Если ты по-прежнему будешь настаивать на том, чтобы брать ее с собой, твои охотники начнут перешептываться у тебя за спиной, утверждая, что ты из тех, кто превратился в раба этой женщины, кто поддался исходящим от нее чарам. „Если он и часа не может пробыть без своего гарема, даже отправляясь на битву, то что за султан из него получится?“ — будут спрашивать они себя. И потом укоризненно качать головой: „Не удивительно, что он не в состоянии даже сделать ей…“.
— Ну что же ты? Продолжай, любовь моя! — насмешливо бросила Сафия, отлично зная, что это за слово, на котором он споткнулся. „Сына“! — Что еще она пишет?
— Да все то же самое, — буркнул Мурад, овладев своим голосом. — В конце ее обычные причитания: „Молю Аллаха, чтобы он наконец открыл тебе глаза…“, „пусть он возвысит тебя, как возвысил…“, „эта ничтожная рабыня“, „твоя навеки мать“.
— Ты читаешь замечательно, любимый, — усмехнулась Сафия. — Мне на миг даже показалось, что она тут, вместе с нами.
— Слава Аллаху, нет.
И тут, словно в подтверждение его слов, крыша паланкина, которую он незадолго до этого велел открыть, непонятно почему с громким стуком захлопнулась. Захлебываясь смехом, Сафия слышала громкие проклятия носильщиков. Принц крепко схватил ее за плечи и держал до тех пор, пока носильщики с трудом восстанавливали равновесие, если не забывать про жару и немалый вес носилок, от которых у них ломило плечи.
Может быть, куда вернее было бы сказать, что это она берет его с собой повсюду, где требуется присутствие губернатора, хмыкнула про себя Сафия.

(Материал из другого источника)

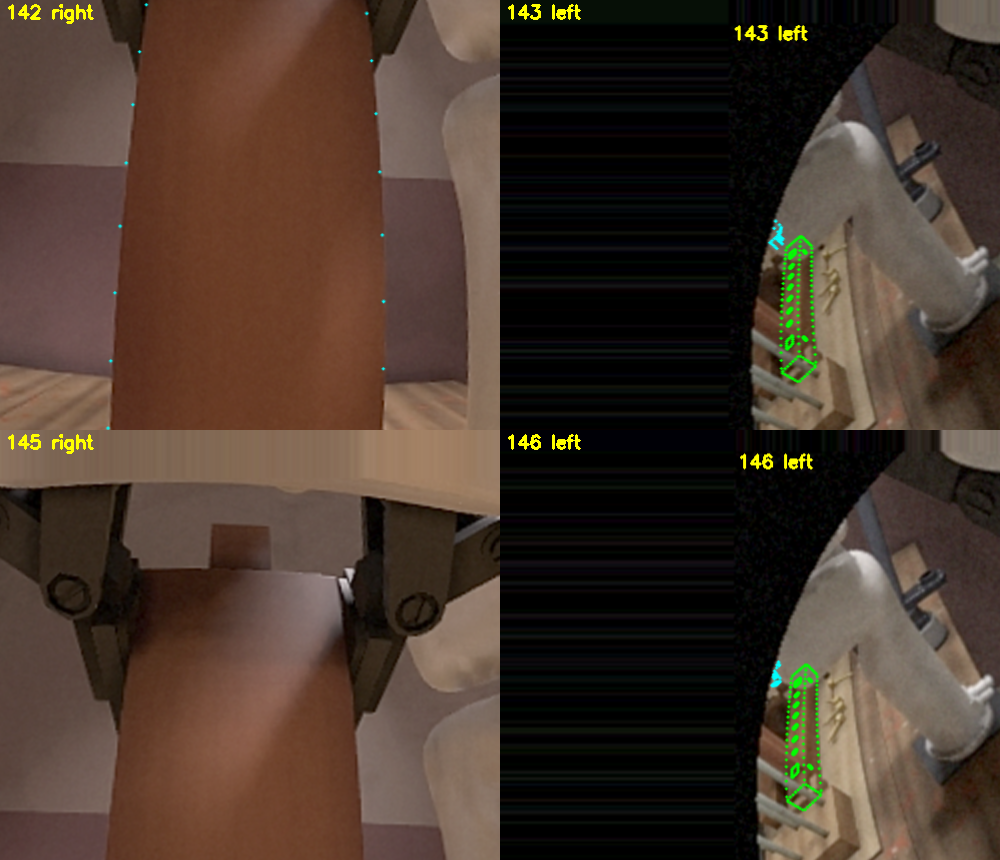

Сафия подобрала ноги, на которые всей своей тяжестью навалился Мурад, и аккуратно оправила тяжелый рытый бархат, из которого был сделан полог паланкина, чтобы не помять свой летний наряд из тонкого, как раз для лета, шелка. То, что Мурад читал ей вслух письма матери, своим открытым неповиновением бросая ей вызов, стало обнадеживающим знаком. Настолько обнадеживающим, что Сафия, улыбаясь, ласково пощекотала выкрашенными хной кончиками пальцев щеку Мурада. Судя по всему, он не возражал, и рука ее моментально скользнула за пояс его шаровар.
Прижавшись губами к его лбу, она тоненьким голосом прошептала:
— Твоя мать пишет такие ужасные вещи, и ты осмеливаешься не повиноваться ей?
— Пусть пишет все, что ей хочется. — Задыхаясь, Мурад осыпал поцелуями ее шею, веки полузакрытых глаз, со стоном прильнул к ее губам. — Этому письму недели две, а то и больше. Кому это важно, что она думает, тем более здесь, где я бей? Это письмо — всего лишь листок бумаги, один из сотни таких же, не больше!
— И все-таки, когда речь заходит о том, что для меня важнее всего, ты не осмеливаешься противоречить ей…
Сафия не закончила, почувствовав, как мгновенно закаменело под ее пальцами тело Мурада. Он отшатнулся. Вопрос о браке вечно стоял между ними, хотя Сафия, отлично зная, что он просто не выносит эту тему, старательно избегала заводить его. Она безумно боялась выглядеть в его глазах сварливой, хотя, в сущности, никогда такой не была. Но порой ей казалось, что она похожа на попугая, которого выучили одной-единственной фразе.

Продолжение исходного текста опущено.